La orientación de los presupuestos responde a una autentica dictadura presupuestal para manejar intencionalmente los recursos públicos y satisfacer las demandas del interés privado, contrario al respeto y garantías para la realización de los derechos sociales que con retorica son enaltecidos y con políticas marginados. Cada parte del poder aporta lo suyo, los empresarios jalonan la privatización y se hacen dueños de lo público, desde el concepto hasta el último activo de la riqueza nacional. Las elites políticas se encargan de mantener la estabilidad política y las bolsas llenas para transferir los recursos a inversionistas (y a ellos mismos) y el poder judicial organiza la ley con principios mercantiles y pone las reglas de juego en favor del capital. Confianza inversionista es estado sin soberanía y seguridad jurídica es ley para favorecer inversionistas (re-conquistadores). Ya fueron transferidos los ferrocarriles, la flota mercante, telecom, aguas, gas, energía, bancos y entregados a libre explotación por concesión autopistas, parques nacionales, ríos, recursos minerales, biodiversidad, salud, educación, fiestas populares, comparendos por infracciones y hasta el cuidado de presos, y lo demás puesto en desventaja con TLC. Todas estas partes del patrimonio eran la base material para la realización de los derechos sociales y la paz y es claro que ningún inversionista, ni político, ni particular estará dispuesto a suplantar al estado para garantizar los derechos sociales.

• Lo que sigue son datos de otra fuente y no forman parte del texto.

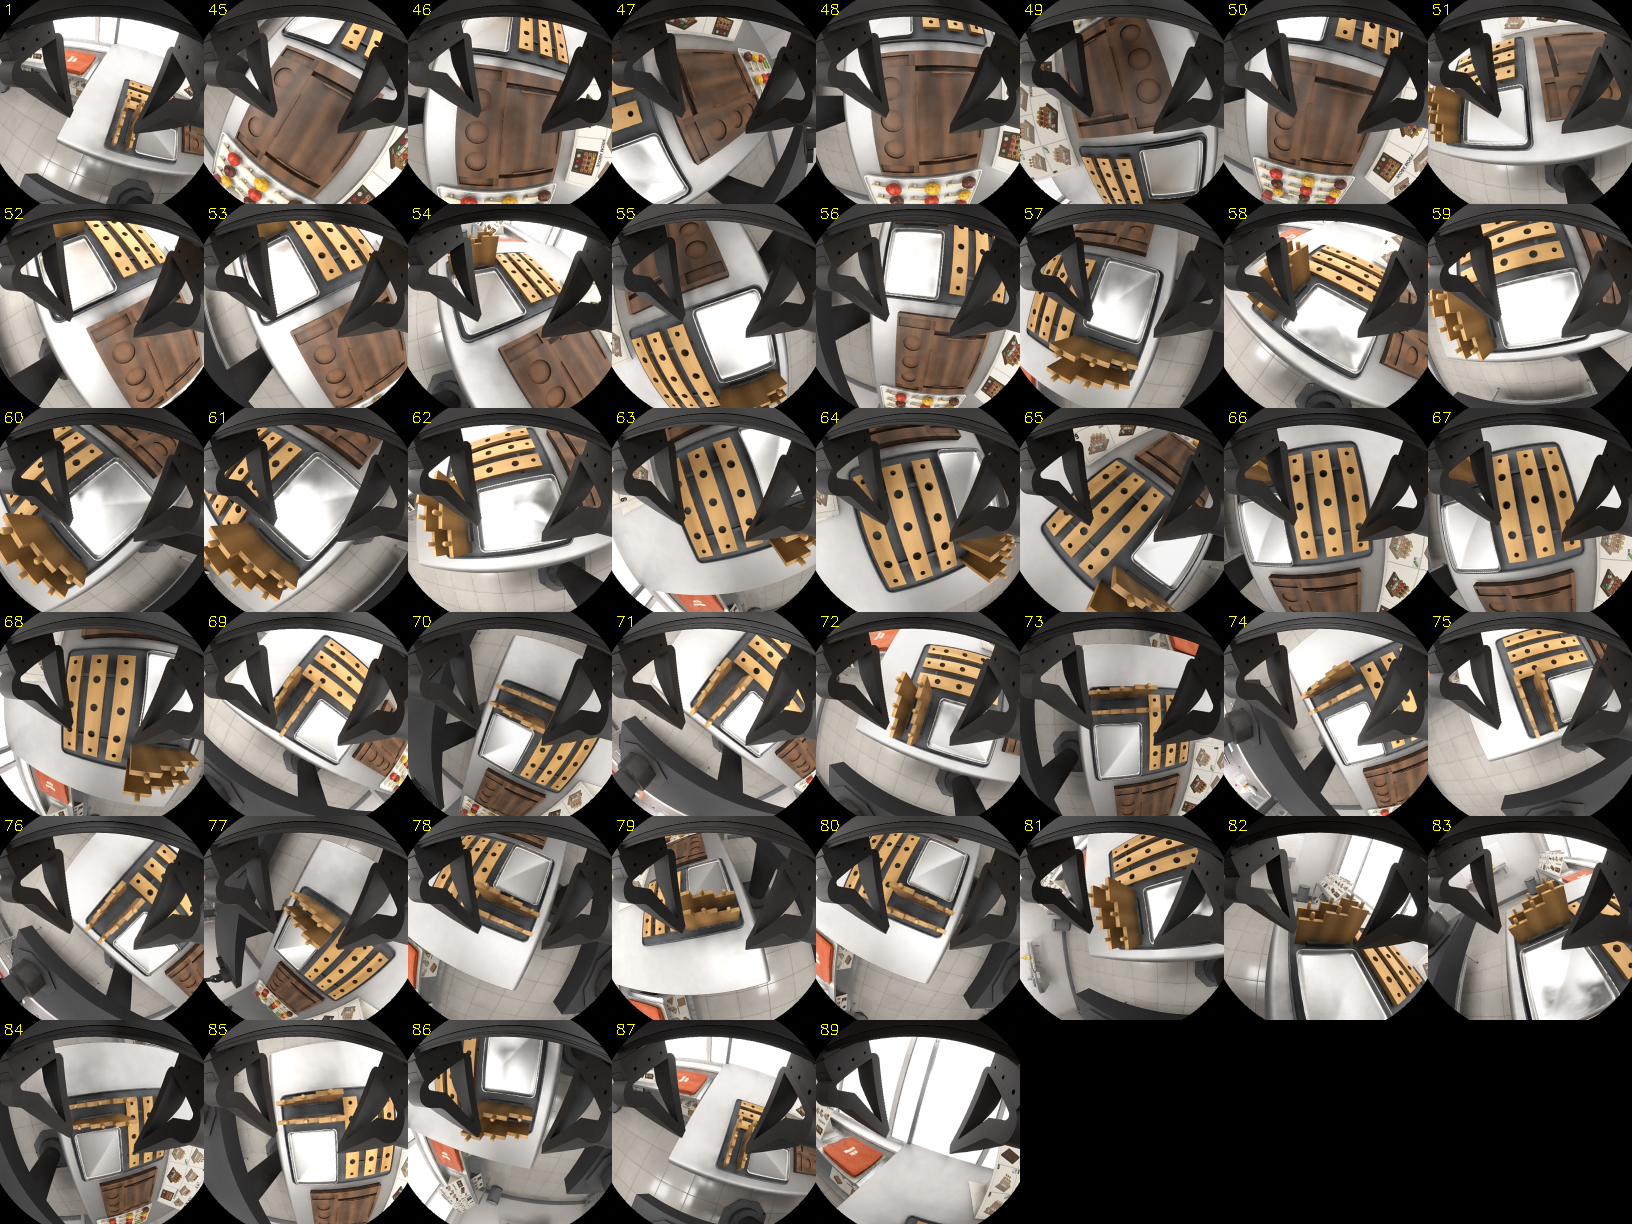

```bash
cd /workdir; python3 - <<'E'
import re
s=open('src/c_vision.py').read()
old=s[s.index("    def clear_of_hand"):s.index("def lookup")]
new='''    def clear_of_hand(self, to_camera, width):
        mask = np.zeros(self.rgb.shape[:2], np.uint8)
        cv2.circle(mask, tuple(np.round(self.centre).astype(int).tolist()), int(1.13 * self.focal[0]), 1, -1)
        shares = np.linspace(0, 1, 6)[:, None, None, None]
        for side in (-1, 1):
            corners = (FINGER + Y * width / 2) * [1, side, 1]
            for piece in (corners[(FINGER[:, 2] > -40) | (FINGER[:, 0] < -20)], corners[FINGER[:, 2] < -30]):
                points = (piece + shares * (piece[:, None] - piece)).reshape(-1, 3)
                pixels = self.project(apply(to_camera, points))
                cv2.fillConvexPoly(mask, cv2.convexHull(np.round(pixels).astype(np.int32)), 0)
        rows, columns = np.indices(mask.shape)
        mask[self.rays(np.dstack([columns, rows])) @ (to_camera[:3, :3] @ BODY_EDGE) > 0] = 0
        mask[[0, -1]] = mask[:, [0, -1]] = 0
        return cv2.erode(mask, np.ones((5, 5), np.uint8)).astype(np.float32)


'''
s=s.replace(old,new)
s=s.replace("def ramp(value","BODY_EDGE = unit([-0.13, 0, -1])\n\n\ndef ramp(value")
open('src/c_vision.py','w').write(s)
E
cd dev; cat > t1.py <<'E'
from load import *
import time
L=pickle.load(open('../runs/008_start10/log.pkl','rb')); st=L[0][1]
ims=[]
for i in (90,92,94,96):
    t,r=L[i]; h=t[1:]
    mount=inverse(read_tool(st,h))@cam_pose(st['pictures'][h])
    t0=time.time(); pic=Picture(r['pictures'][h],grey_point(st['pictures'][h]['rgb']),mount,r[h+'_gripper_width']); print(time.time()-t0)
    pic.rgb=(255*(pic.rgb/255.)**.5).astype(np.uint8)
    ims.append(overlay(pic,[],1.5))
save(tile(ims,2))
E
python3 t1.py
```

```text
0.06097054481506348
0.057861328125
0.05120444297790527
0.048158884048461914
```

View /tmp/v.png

 Las elites que imponen la dictadura presupuestal tienen en riesgo de extinción a los derechos sociales y dejan cientos de miles de víctimas entre la población, producen carencias y matan por hambre o falta de atención. Su objetivo es debilitar a la nación como depositaria de la soberanía (sin eliminar el concepto de soberanía) y excluirla de la toma de decisiones sobre los recursos y la riqueza nacional con la que se afianzan y materializan los derechos sociales, les queda un último empujón y seguramente lo harán justificando que para realizar los derechos sociales es necesario aumentar los recursos procedentes de regalías y llamaran con vehemencia a dejar acelerar el despojo de las ultimas riquezas que todavía permiten vivir, con poco oro pero mucha agua. El responsable del alto riesgo y estado moribundo de los derechos sociales, no es un único individuo encarnado en el gobernante, es una concepción, una corporación, un club de elite que controla la economía, el poder político y las leyes y hacia allí hay que mirar para impedir que la extinción de los derechos sociales que no completó la guerra la completen en la paz. El trípode del poder tiene en la cima al capital y en la base al gobierno y a la ley. El espíritu lo pone el capital, el hijo es la ley y el padre el gobierno.